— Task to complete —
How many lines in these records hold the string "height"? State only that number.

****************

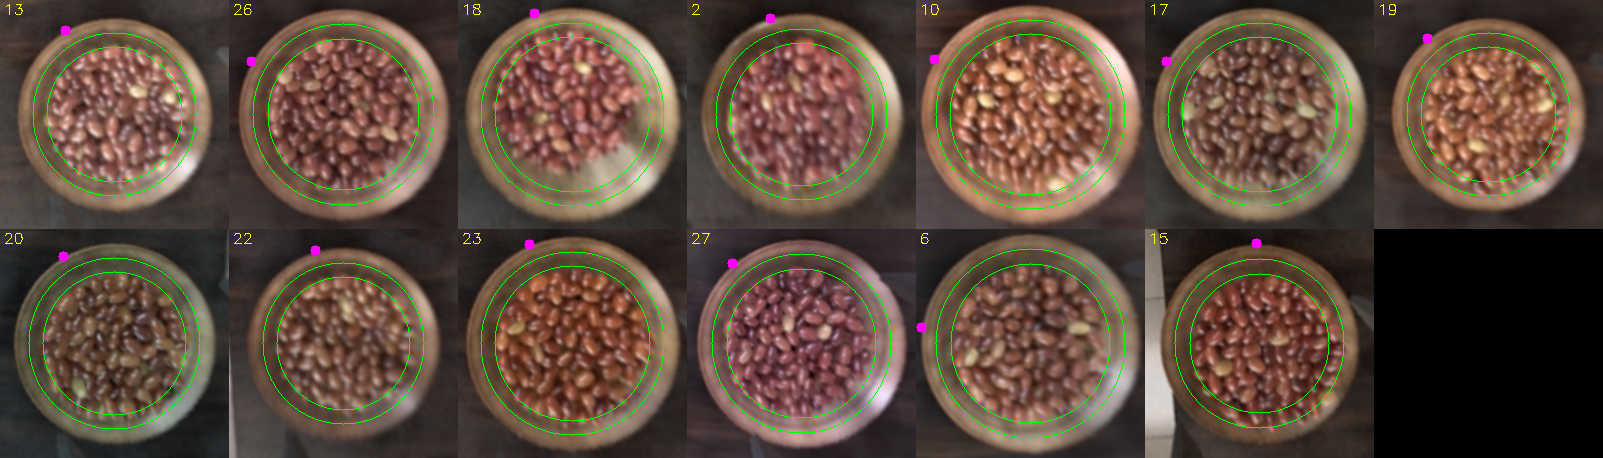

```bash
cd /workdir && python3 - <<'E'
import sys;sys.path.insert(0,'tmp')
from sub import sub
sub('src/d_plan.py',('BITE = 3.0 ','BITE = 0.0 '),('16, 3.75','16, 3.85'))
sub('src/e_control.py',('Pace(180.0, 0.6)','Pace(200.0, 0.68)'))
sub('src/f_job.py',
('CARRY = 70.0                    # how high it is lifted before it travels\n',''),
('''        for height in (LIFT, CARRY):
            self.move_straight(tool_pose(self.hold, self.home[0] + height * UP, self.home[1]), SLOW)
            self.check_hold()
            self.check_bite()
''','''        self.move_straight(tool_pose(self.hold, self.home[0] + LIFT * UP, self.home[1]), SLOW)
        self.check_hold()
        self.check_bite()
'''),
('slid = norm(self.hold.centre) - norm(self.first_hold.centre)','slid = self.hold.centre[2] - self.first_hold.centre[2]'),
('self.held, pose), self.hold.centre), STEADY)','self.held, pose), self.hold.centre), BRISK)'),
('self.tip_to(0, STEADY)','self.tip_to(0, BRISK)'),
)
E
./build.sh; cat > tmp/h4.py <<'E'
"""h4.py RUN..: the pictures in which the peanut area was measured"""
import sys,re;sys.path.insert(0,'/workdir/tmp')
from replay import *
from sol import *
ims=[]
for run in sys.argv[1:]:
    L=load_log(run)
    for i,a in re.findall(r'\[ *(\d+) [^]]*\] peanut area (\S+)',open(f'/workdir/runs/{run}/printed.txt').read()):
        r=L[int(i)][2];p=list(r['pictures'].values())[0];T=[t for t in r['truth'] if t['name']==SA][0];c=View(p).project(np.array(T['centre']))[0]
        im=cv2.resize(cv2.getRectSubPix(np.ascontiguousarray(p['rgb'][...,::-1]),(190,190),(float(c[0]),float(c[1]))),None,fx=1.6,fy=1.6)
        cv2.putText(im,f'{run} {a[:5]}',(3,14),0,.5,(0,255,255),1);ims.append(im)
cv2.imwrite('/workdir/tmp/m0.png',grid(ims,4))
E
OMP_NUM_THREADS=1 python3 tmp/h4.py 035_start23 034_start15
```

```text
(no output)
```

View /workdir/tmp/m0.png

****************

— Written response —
2